Young people who work long hours during the school year are more likely to let their grades slide and get involved in alcohol and drug abuse, according to the report Protecting Youth at Work: Health, Safety, and Development of Working Children and Adolescents in the United States.

The 318-page report was a joint effort of the National Research Council and the Institute of Medicine, two nonprofit groups under congressional charter to study science, technology, and health issues.

For More Information:
Protecting Youth at Work: Health, Safety, and Development of Working Children and Adolescents in the United States is available for $44.95 (plus $4 for shipping and handling) from National Academy Press. Call (202) 334-3133.
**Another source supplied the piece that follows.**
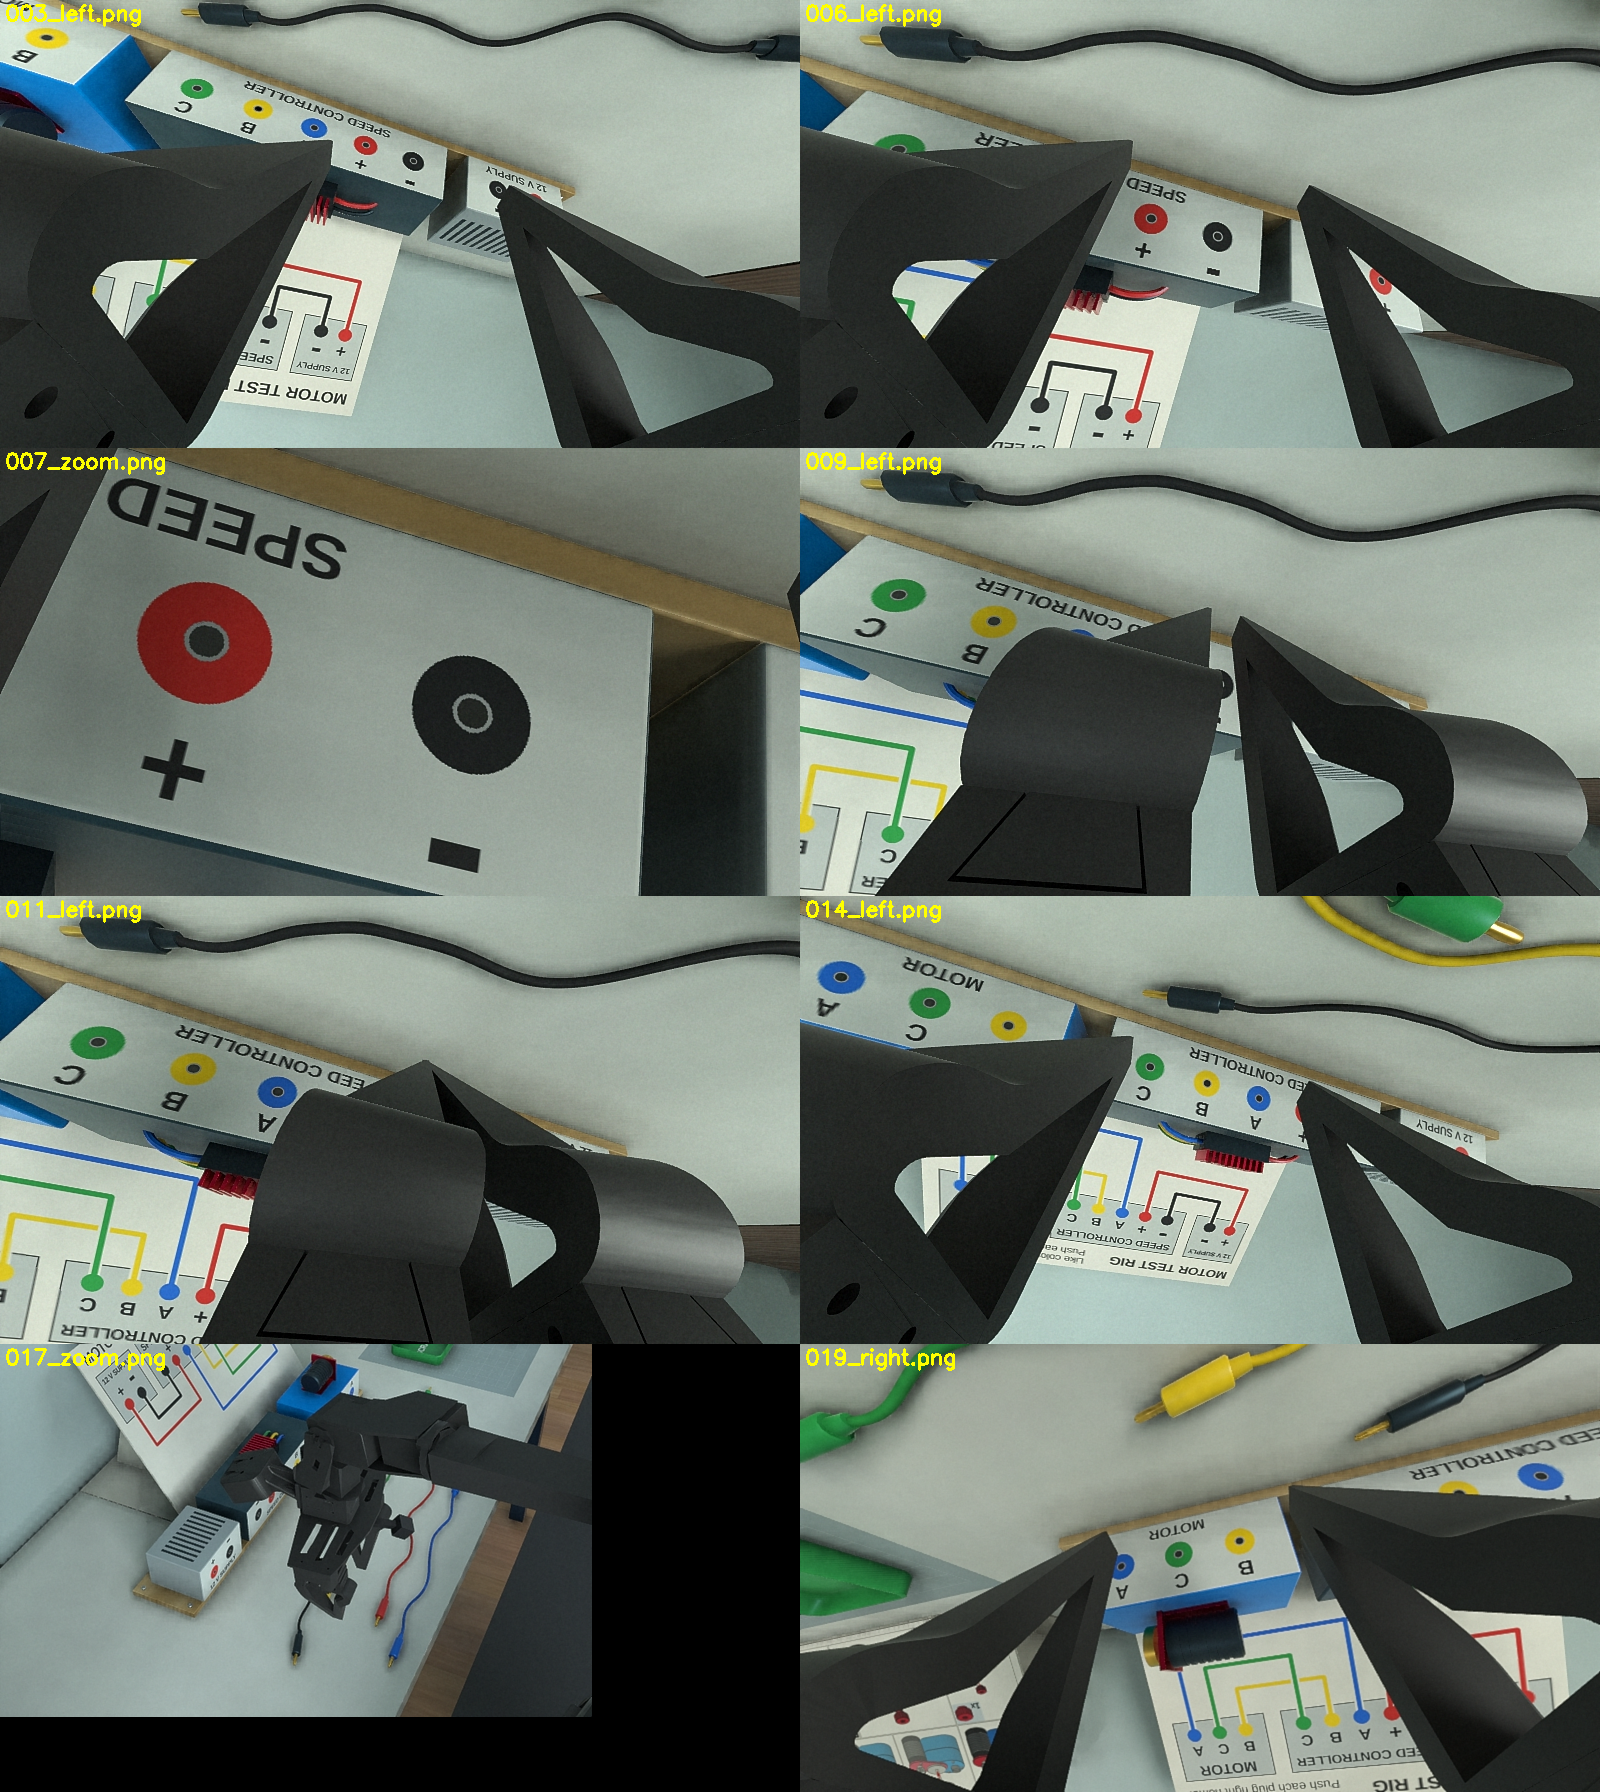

“The benefits of work experience accrue to young people at very low work intensity, a few hours a week. The negative consequences of working while enrolled in school become more pronounced above 20 hours a week,” said Stephen F. Hamilton, a member of the committee that wrote Protecting Youth at Work. He is a professor of human development and a co-director of the Cornell Youth and Work Program at Cornell University.

Secretary of Labor Alexis M. Herman said in a prepared statement that she welcomed the report’s conclusions.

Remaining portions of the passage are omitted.